Now you’re going to stand here while I show you what else happens in dark corners when I take what’s mine. ”

The idea that he was watching me and Noah, that this asshole intruded on a moment meant for us and us alone, has fury exploding in my brain, erasing the fear—and it’s about fucking time.

“Fuck off, Brett.”

I try and jerk my leg up to knee him in the balls, but my leg is trapped too tightly between his to do that. Instead, I curl my hands into fists, preparing to hit him, but before I can, he sees the motion, and his smile spreads, wide and mean.

“Did you think you were going to hit me or something? Hannah, Hannah, Hannah. You should know better than that.”
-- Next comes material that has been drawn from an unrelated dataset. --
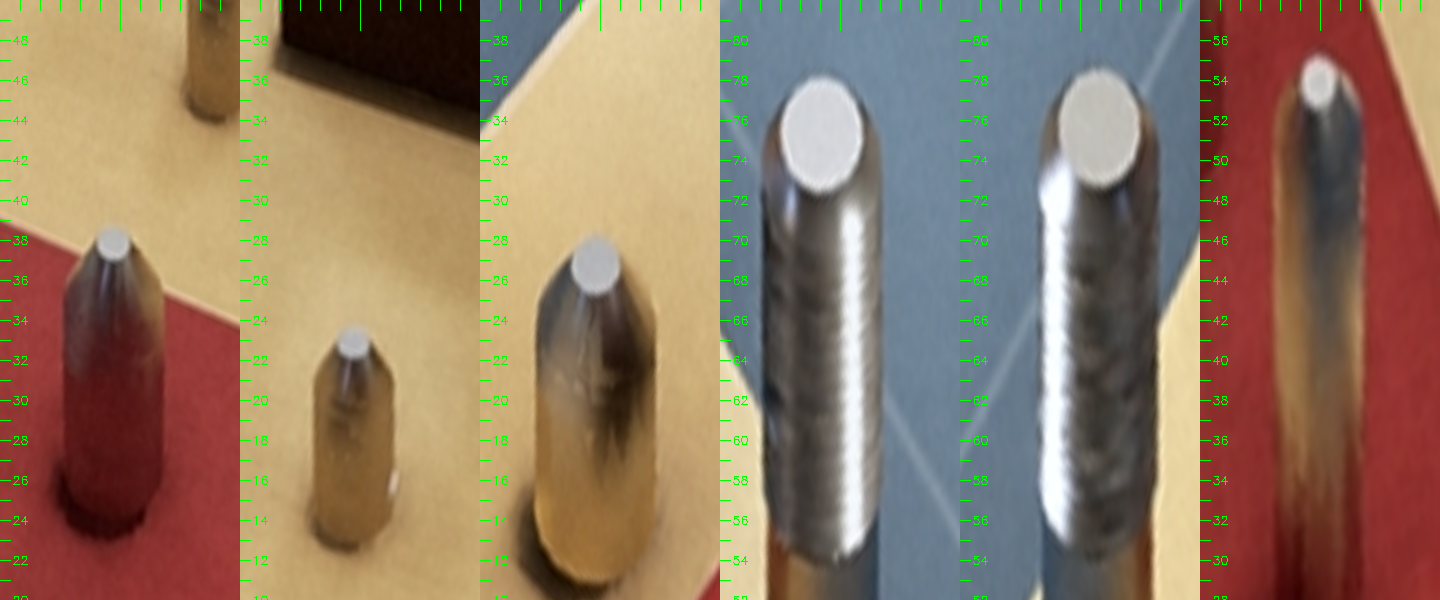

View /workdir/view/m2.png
As he finishes speaking, Brett takes a hand from my hip and locks my wrists in his grip, yanking them up over my head and pinning them to the wall as he presses his body tighter against mine. The tightening of his hand around my wrists is the pin pulled on the grenade of my panic.

My brain fuzzes.

My heart slams against my ribs.

My tongue is glued to the top of my mouth and my limbs are heavy with fear.

My blood roars in my ears.

The air is squeezed from my lungs as terror swamps me.

I try and yank my hands away, but Brett just lets out that dark chuckle and tightens his grip again. He’s going to do what he wants with me, and there’s nothing I can do to stop him. He’s too big. Too strong. Too angry. Too determined.

Angry men are dangerous men.

Alarm bells clang in my ears, and Brett’s rage rolls out of him in waves.

Cold sweat drips down my spine.

My breath comes in ragged pants.

Yell.

Scream.

Fight.

But I can’t. My body is frozen, and I’m stuck here, with no way to get away and no one coming to my rescue. Gritting my teeth against the panic churning inside me, I close my eyes and surrender.